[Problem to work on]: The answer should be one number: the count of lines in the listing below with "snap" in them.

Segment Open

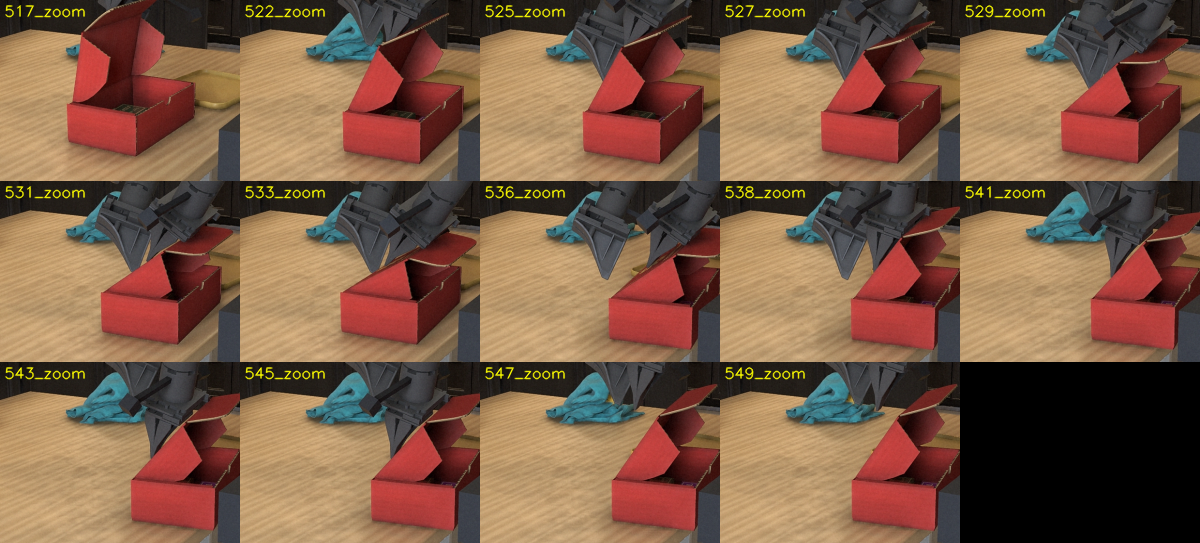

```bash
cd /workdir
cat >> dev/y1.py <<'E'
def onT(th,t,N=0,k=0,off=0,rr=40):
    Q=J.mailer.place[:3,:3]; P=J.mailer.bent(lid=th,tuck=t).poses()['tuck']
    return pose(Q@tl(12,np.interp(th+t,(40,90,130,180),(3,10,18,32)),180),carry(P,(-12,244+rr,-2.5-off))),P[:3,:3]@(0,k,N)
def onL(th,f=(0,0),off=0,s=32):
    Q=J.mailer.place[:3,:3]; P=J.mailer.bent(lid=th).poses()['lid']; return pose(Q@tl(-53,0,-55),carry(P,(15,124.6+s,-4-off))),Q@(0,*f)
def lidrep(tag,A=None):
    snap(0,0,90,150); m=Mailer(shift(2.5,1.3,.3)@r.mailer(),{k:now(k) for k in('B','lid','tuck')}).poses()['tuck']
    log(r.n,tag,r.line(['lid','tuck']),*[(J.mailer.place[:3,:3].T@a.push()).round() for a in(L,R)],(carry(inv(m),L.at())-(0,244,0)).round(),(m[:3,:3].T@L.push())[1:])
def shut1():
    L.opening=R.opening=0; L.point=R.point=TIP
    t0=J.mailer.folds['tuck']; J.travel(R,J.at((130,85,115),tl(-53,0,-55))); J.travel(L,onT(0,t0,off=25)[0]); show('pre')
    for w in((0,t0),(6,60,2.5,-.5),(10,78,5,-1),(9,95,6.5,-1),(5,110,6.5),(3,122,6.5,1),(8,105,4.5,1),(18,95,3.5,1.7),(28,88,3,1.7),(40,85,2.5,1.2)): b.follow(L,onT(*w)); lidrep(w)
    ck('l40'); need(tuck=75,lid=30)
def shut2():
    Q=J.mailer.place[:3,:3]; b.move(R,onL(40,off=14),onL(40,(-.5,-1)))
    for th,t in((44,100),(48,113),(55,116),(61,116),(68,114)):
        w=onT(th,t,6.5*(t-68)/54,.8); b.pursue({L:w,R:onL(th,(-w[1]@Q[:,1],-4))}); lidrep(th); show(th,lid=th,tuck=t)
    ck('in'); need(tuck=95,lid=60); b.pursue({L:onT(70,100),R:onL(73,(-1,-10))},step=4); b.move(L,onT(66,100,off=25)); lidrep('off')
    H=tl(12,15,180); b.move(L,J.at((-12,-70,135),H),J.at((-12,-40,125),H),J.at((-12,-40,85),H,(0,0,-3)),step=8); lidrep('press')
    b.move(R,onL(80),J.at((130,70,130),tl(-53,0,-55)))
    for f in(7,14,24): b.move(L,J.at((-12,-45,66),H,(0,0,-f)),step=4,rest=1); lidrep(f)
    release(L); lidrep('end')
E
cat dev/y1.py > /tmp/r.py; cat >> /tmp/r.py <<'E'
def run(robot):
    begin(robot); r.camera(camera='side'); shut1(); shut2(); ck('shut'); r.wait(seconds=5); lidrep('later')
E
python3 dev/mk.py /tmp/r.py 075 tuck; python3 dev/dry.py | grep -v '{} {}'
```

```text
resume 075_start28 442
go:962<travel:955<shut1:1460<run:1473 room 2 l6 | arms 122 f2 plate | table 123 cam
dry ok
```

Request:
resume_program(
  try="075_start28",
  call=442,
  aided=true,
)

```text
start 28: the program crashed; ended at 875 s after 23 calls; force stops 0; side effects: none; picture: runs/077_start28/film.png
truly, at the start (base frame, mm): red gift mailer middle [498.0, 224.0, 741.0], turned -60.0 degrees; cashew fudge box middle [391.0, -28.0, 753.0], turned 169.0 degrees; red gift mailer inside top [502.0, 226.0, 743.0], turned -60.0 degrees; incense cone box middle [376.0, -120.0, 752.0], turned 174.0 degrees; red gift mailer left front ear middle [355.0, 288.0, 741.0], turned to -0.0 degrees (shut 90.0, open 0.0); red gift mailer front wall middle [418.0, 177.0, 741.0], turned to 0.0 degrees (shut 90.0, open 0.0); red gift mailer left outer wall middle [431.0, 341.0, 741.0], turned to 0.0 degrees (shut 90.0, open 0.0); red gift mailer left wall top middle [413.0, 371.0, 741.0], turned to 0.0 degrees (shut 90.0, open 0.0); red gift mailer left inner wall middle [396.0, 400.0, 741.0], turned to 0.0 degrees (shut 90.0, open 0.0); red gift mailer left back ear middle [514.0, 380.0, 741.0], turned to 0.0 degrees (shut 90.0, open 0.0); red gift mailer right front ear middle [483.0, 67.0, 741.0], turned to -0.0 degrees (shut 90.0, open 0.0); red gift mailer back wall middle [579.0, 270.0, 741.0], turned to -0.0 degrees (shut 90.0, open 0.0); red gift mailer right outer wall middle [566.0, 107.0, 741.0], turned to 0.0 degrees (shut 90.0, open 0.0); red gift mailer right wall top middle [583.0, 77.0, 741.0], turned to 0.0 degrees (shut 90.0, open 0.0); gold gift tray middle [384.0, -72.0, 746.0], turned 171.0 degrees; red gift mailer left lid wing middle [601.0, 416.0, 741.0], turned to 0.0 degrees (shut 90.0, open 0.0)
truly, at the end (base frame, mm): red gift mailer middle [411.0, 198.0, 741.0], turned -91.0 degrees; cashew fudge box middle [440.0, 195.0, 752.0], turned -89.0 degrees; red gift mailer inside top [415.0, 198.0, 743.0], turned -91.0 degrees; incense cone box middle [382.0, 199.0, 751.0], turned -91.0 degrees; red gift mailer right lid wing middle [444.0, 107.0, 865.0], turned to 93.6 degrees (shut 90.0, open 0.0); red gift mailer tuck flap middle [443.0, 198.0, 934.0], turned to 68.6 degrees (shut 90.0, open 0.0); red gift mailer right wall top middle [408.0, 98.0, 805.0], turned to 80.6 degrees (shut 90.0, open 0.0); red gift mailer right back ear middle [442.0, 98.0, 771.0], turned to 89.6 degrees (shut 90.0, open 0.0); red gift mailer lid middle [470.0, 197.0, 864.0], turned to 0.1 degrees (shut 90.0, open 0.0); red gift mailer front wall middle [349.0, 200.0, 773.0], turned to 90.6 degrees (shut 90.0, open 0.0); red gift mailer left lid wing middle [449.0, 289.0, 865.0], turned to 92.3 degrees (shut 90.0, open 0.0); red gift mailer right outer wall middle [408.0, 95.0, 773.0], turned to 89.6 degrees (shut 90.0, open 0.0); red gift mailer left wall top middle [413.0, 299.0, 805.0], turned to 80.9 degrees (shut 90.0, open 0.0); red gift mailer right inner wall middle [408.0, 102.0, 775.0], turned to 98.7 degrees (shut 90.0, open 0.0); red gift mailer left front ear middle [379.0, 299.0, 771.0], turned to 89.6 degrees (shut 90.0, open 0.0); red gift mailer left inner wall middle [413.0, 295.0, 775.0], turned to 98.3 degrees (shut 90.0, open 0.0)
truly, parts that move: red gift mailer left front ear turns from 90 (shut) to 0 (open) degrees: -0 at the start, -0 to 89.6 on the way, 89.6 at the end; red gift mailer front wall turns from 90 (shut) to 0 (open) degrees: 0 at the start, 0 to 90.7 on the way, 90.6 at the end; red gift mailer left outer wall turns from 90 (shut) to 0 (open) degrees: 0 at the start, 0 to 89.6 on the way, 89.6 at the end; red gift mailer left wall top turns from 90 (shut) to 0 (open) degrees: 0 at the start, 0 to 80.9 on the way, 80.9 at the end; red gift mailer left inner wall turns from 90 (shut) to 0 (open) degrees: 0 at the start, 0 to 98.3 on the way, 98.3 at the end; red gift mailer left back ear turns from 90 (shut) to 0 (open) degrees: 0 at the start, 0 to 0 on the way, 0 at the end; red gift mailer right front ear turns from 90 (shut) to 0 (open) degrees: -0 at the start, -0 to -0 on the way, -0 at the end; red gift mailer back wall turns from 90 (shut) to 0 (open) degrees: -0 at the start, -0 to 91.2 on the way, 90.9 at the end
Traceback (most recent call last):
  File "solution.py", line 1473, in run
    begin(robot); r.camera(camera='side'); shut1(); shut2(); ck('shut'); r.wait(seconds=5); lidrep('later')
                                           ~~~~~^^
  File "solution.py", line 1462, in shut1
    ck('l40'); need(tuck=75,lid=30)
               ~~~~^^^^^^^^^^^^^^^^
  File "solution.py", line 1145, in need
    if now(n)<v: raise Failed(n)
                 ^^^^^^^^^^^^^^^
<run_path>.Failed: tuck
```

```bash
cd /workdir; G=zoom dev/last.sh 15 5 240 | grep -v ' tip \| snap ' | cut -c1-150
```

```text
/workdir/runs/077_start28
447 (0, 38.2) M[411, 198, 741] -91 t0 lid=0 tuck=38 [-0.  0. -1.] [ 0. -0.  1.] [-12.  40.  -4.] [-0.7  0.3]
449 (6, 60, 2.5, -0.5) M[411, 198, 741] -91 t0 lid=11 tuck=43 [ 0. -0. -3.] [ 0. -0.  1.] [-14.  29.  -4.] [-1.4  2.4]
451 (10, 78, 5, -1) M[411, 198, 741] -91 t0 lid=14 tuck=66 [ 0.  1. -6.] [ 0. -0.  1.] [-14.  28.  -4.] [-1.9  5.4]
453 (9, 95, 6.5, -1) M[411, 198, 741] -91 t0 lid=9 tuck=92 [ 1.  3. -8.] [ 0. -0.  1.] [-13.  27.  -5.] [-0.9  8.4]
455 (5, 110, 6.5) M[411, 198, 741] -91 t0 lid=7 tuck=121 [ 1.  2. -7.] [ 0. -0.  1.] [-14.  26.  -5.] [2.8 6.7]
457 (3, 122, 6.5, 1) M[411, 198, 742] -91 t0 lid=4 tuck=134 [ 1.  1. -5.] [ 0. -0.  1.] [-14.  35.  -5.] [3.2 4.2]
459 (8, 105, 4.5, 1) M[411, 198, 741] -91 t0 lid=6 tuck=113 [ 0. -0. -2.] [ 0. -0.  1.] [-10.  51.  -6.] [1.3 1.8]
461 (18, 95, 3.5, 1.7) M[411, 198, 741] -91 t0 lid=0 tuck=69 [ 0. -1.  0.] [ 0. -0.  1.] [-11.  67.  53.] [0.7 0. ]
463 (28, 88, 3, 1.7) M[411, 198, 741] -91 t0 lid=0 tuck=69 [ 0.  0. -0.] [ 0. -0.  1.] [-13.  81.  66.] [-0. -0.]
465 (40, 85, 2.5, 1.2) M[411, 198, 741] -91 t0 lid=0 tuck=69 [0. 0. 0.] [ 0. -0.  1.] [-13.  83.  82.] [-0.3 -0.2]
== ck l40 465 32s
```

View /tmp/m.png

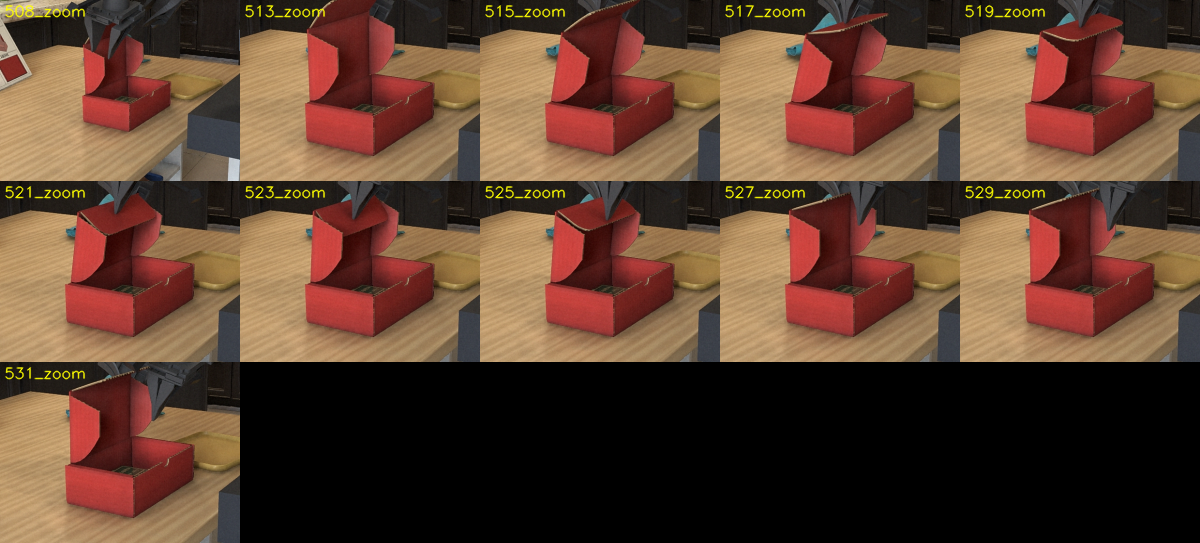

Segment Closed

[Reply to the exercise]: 2